Lors d’études en laboratoire, il est apparu que des personnes analysées ne pouvaient pas distinguer si elles étaient exposées réellement ou fictivement à un champ magnétique. Sur cette base, l’Organisation mondiale de la santé et l’Office fédéral de l’environnement (OFEV) n’ont donc pas reconnu de lien entre l’exposition aux ondes et les maux dont souffrent ces personnes. Toutefois, selon le rapport de l’OFEV, des sensibilités individuelles ne peuvent pas être totalement exclues. Selon notre expérience, le groupe de personnes se disant électrosensibles est très hétérogène – que ce soit en matière d’apparition des symptômes, ou encore de la possibilité de s’en débarrasser ou non. Mais chez quelques-unes d’entre elles, un lien entre des symptômes (troubles du sommeil, maux de tête, troubles de la concentration) et un rayonnement est tout à fait plausible. Il faut toutefois différencier les effets nocifs prouvés cités plus haut et l’électrosensibilité, qui est un phénomène subjectif.

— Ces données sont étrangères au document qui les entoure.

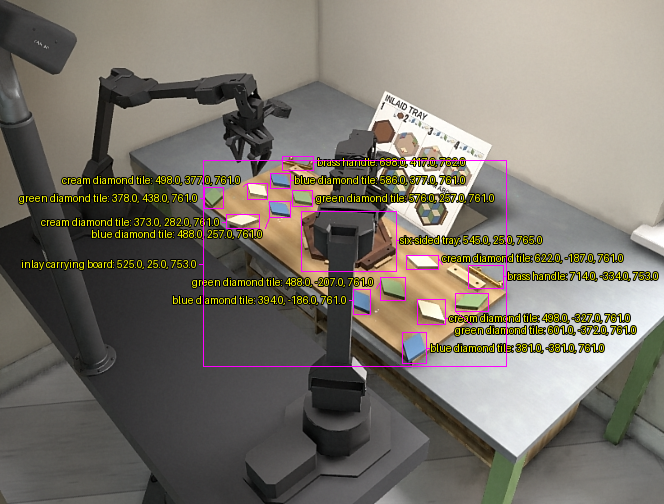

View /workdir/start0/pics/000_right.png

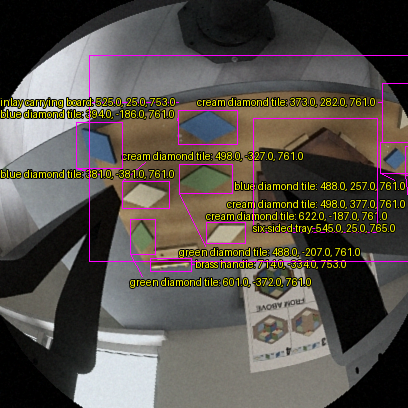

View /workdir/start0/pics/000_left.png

Peut-on évaluer le pourcentage de la population souffrant d’électrosensibilité?

Dans une enquête réalisée en Suisse il y a 12 ans, 5% des personnes interrogées disaient être électrosensibles. Des études internationales plus actuelles montrent des résultats comparables.

Avec l’arrivée annoncée de la 5G pour la téléphonie mobile, le phénomène risque-t-il de s’amplifier?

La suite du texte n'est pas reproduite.